Primos e meu irmão. Eu sou o emburradinho do canto direito.

in girum imus nocte et consumimur igni

Largado no quintal, esperando o pouco do sol que se agigantava em um fiapo de horas acima do muro alto que estabelecia o limite entre minha casa e a viela. O sol ainda driblando a laje tirânica que da outra ponta do minúsculo quintal queria furtar a nós a presença majestática. A espera naquele chão frio – um mosaico sem graça formado por cacos de azulejos cimentados por todo o quintal e corredor – me lembrando a existência: brigas na rua, pipas perdidas, jogos de fubeca onde invariavelmente saía perdedor, os amores inconclusos… um moto-contínuo existencial onde a epifania e o gozo que encontraria muito adiante me eram negadas. Os azulejos de tons pasteis dominavam a topografia. A falta de tons da miserável vida cotidiana era reafirmada no meu leito matinal. Um ou outro caco colorido me faziam assomar ficções todos os dias que findavam com os primeiros raios do Sol queimando as pestanas. Mas não eram essas as histórias que ficaram em minha memória.

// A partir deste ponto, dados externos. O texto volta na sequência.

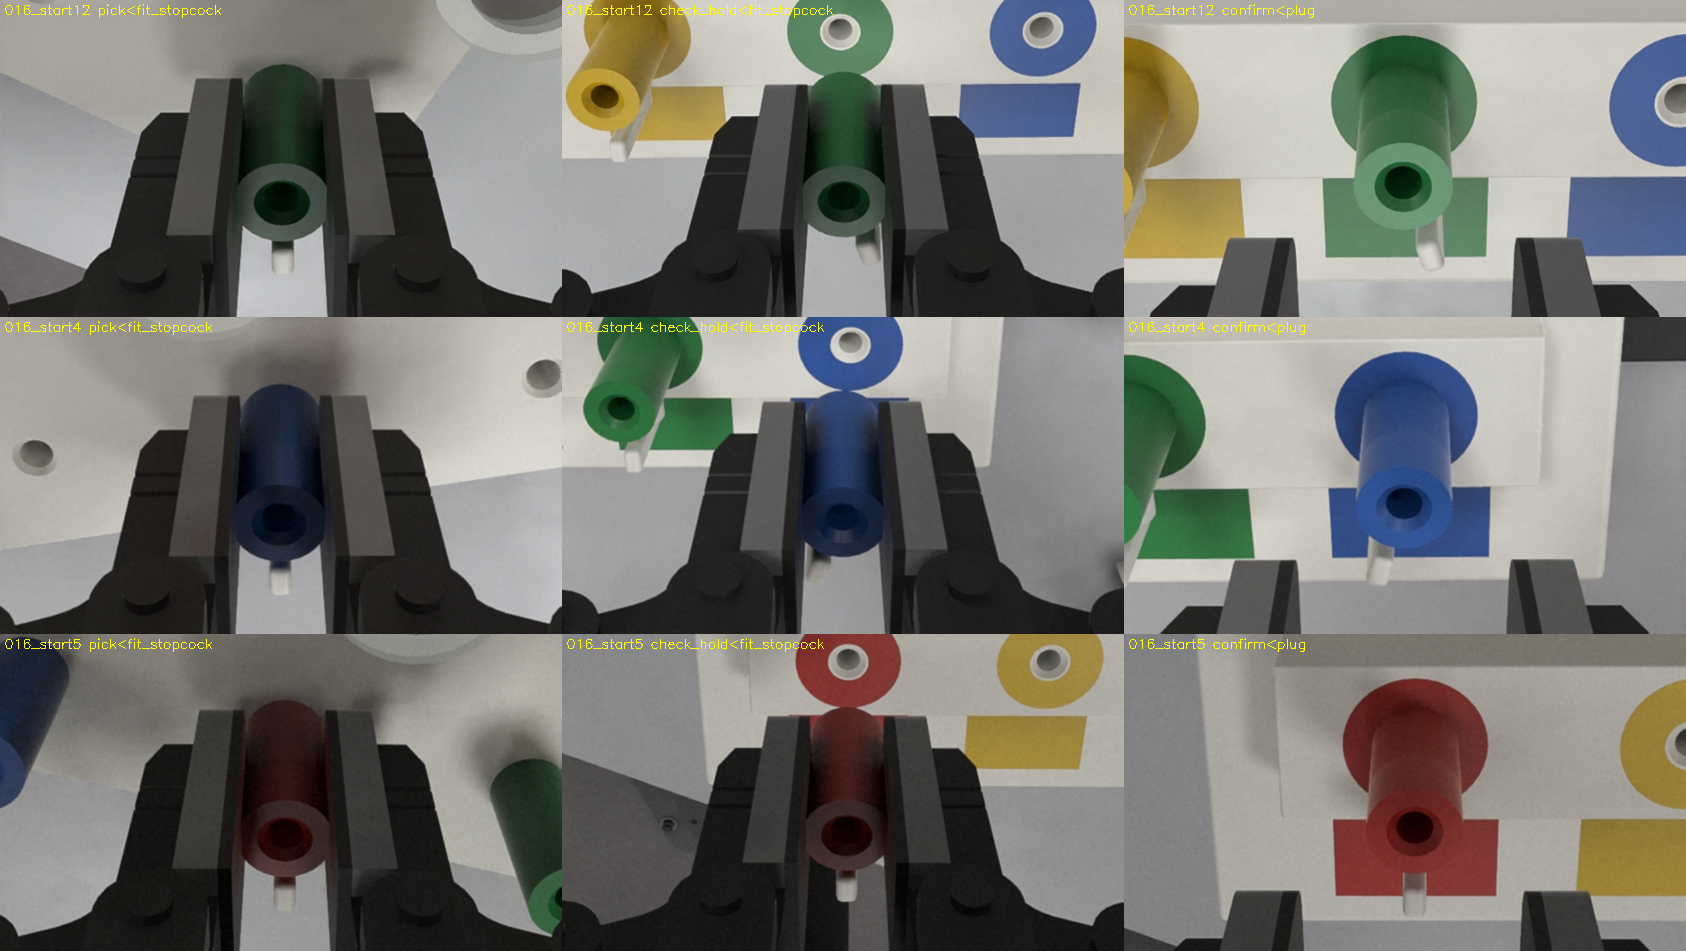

O sol me livrava da quase morte todos os dias. O tom pastel predominante me lembrava a terra, e trazia a tona um exercício diário onde tentar diminuir a respiração até que a mesma parasse de existir era a ambiciosa meta. Ou, em dias inspirados, buscar um vazio de pensamentos onde me livrasse de toda e qualquer ideia – na minha cabeça a respiração e a vida por extensão eram frutos da ideia que brotava em nossa mente. Quando alcançava este estado, enganava o frio daquele piso e encontrava o calor da terra escura, meu corpo sugado lentamente por ela, a paz chegando, o som ambiente se desfazendo, um aconchego natural, o contato da minha pele com a maciez daquele solo trazia-me sensação que nunca mais pude recuperar. Talvez não seja exato chamar isso de morte, mas não tivera contato ainda com as histórias do Monstro do Pântano, o avatar do “verde”.

E aí chegava o sol e mudava a ficção da minha existência.

1985/86. Mas ali não era São Paulo, era periferia de Santo André. Mas foi com a razão e a emoção devassadas em São Paulo que pude reavivar tal período.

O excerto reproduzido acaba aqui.